Une étude récente menée par l’Institut géologique de l’ETH Zurich a mis au jour des structures énigmatiques profondément enfouies sous l’océan Pacifique. Ces éléments, repérés grâce à l’observation des ondes sismiques générées par les tremblements de terre, pourraient remettre en cause ce que l’on croyait savoir sur la dynamique géologique de la Terre et relancer l’intérêt pour son histoire géologique.

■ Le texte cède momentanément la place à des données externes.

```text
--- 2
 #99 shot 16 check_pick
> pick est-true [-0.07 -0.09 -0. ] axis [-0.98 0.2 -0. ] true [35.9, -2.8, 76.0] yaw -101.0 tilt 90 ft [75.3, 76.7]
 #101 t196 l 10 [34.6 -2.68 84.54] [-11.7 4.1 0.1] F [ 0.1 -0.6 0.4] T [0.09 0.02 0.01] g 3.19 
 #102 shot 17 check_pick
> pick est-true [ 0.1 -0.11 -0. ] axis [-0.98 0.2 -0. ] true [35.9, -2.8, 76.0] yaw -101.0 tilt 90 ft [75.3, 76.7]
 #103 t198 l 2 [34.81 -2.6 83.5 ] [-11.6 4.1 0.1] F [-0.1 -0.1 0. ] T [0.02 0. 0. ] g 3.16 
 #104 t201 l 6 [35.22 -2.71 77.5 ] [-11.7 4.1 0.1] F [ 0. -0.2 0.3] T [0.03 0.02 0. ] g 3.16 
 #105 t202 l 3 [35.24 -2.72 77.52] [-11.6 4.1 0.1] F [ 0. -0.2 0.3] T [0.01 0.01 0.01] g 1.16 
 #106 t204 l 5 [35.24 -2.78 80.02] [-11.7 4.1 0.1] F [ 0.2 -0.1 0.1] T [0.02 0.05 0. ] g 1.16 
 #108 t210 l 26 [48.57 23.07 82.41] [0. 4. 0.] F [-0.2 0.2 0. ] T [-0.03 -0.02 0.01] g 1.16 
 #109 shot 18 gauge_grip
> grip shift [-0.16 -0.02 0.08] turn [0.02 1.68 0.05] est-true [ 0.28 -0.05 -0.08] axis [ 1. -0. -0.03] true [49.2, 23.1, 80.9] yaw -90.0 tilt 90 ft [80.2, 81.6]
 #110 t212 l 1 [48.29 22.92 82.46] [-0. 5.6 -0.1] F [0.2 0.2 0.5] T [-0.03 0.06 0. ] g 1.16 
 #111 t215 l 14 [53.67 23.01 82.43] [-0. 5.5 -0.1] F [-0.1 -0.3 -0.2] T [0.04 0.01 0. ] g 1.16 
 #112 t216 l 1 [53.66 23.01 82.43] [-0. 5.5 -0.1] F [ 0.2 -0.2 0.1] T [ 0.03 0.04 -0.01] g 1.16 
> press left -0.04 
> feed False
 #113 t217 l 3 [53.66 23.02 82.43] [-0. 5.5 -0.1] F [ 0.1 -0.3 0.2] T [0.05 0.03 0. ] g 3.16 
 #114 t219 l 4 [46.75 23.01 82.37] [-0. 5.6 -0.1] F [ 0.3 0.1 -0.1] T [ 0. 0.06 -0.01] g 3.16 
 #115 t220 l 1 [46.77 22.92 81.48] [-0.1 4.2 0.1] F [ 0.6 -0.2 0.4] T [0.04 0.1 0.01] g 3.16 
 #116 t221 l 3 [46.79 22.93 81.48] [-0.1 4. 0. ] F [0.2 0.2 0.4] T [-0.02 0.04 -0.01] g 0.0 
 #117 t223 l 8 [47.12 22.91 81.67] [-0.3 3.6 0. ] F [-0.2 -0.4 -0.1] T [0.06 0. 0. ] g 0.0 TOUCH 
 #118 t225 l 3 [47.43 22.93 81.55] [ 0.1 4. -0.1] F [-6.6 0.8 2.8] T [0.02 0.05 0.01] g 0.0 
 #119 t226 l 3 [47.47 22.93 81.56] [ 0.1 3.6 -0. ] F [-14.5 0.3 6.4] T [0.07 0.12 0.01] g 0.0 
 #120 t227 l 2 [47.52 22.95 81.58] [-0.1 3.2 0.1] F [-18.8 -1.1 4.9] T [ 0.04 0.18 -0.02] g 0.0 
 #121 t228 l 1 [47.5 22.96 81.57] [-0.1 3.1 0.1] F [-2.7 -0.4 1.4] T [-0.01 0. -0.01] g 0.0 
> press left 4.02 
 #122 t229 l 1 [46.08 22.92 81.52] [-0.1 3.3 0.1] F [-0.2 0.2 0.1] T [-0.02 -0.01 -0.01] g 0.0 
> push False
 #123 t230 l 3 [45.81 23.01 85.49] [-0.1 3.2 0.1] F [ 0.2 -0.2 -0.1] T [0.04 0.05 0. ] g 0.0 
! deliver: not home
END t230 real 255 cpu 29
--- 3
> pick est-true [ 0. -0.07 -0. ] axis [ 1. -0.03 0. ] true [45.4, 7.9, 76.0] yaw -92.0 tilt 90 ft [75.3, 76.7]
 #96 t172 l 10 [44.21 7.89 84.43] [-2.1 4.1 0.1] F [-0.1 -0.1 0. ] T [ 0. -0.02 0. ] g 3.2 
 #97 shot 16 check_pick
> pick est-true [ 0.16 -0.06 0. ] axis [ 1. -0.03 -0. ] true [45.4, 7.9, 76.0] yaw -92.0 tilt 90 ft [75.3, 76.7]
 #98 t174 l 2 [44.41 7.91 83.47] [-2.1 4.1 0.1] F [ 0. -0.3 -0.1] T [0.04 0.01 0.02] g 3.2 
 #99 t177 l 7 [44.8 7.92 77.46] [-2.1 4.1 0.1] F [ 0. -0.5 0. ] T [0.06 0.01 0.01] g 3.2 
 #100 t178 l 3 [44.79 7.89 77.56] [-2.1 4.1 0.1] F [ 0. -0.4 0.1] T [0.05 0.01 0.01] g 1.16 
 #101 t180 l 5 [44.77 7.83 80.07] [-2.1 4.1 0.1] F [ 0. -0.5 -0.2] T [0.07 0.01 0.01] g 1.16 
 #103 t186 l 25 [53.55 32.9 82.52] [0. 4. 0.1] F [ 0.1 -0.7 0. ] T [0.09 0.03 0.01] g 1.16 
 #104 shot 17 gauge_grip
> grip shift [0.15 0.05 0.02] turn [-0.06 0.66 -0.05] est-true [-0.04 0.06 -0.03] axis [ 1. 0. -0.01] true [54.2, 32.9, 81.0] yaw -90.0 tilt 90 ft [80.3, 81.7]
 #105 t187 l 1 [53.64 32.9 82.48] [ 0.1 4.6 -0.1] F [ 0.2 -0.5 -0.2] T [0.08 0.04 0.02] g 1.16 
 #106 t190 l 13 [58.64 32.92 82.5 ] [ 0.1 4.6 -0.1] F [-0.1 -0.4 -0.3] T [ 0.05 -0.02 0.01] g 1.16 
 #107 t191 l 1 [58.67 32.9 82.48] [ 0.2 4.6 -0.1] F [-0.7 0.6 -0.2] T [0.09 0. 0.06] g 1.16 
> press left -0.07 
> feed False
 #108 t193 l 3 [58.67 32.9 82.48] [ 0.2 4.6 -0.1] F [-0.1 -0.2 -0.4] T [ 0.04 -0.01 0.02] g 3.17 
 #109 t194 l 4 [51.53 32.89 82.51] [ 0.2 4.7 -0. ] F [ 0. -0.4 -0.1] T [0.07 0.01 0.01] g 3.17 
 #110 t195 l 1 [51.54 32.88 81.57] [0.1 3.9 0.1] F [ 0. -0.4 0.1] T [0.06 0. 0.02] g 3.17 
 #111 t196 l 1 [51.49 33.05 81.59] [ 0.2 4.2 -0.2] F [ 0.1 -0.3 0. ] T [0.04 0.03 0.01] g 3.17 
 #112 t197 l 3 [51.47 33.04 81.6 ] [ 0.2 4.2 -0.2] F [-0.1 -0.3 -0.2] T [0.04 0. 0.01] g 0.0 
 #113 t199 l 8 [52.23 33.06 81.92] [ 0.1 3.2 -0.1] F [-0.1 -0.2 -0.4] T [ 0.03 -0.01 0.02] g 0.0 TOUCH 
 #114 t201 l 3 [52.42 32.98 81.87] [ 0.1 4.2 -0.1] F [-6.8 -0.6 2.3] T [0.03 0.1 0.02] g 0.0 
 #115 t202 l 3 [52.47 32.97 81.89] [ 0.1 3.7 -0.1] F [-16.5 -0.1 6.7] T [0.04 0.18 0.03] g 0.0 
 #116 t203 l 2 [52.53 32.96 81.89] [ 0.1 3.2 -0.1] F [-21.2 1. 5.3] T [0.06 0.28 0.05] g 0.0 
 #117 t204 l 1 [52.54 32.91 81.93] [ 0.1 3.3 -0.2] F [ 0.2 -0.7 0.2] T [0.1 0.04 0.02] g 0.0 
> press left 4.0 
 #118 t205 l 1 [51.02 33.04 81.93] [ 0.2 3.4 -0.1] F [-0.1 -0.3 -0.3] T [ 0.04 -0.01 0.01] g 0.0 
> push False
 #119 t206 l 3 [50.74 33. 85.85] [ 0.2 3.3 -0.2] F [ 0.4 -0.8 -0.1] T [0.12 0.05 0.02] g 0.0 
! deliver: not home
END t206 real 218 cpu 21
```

Plongée dans le manteau terrestre

Sous l’immensité du Pacifique occidental, qui repose sur une unique plaque tectonique massive, se cache une zone du manteau terrestre peu étudiée. Le manteau, cette vaste couche de roches en mouvement située entre la croûte et le noyau, joue un rôle majeur dans le mouvement des plaques tectoniques et la formation des volcans.

En utilisant un superordinateur pour analyser des données sismiques, l’équipe a repéré des zones où les ondes ralentissent de façon inattendue. Ces ralentissements correspondent à des structures plus froides ou à des roches dont la composition diffère de celle des environnements rocheux en fusion habituellement observés.

L’étude propose des méthodes avancées pour tenter d’y voir plus clair, notamment la modélisation numérique et l’analyse de la conductivité thermique des matériaux. Les anomalies détectées, disséminées dans le manteau inférieur à plusieurs centaines voire milliers de kilomètres de profondeur, remettent en question les modèles classiques de la fuite de matériaux dans le manteau terrestre.

Des hypothèses qui font réfléchir

Les auteurs publiés dans Scientific Reports avancent plusieurs hypothèses pour expliquer ces structures. Thomas Schouten, doctorant en géologie à l’ETH, indique que ces formations pourraient être de véritables vestiges de la Terre datant de 4 milliards d’années. Autre piste : il s’agirait d’accumulations de roches riches en fer, formées progressivement par les mouvements du manteau.

Selon ce mécanisme, ces matériaux plus denses auraient pu s’amasser à certains endroits pendant des milliards d’années, modifiant la vitesse de propagation des ondes sismiques. Cette idée diffère des théories classiques qui lient souvent les formations inhabituelles à des plaques entraînées par la subduction. Or, sous l’océan Pacifique, où domine une seule plaque, cette explication paraît peu vraisemblable.

Thomas Schouten souligne : « Les anomalies du manteau inférieur ont diverses origines », mettant en avant la complexité potentielle et insoupçonnée du manteau terrestre, rapporte Slate. Les découvertes laissent entendre que des zones jusque-là associées à des phénomènes particuliers pourraient être beaucoup plus répandues. D’où la nécessité pour les scientifiques de revoir la dynamique du manteau, qui pourrait être bien plus complexe que prévu, et la question fondamentale demeure : « D’où viennent-elles et que nous apprennent-elles sur l’histoire profonde de notre planète ? ».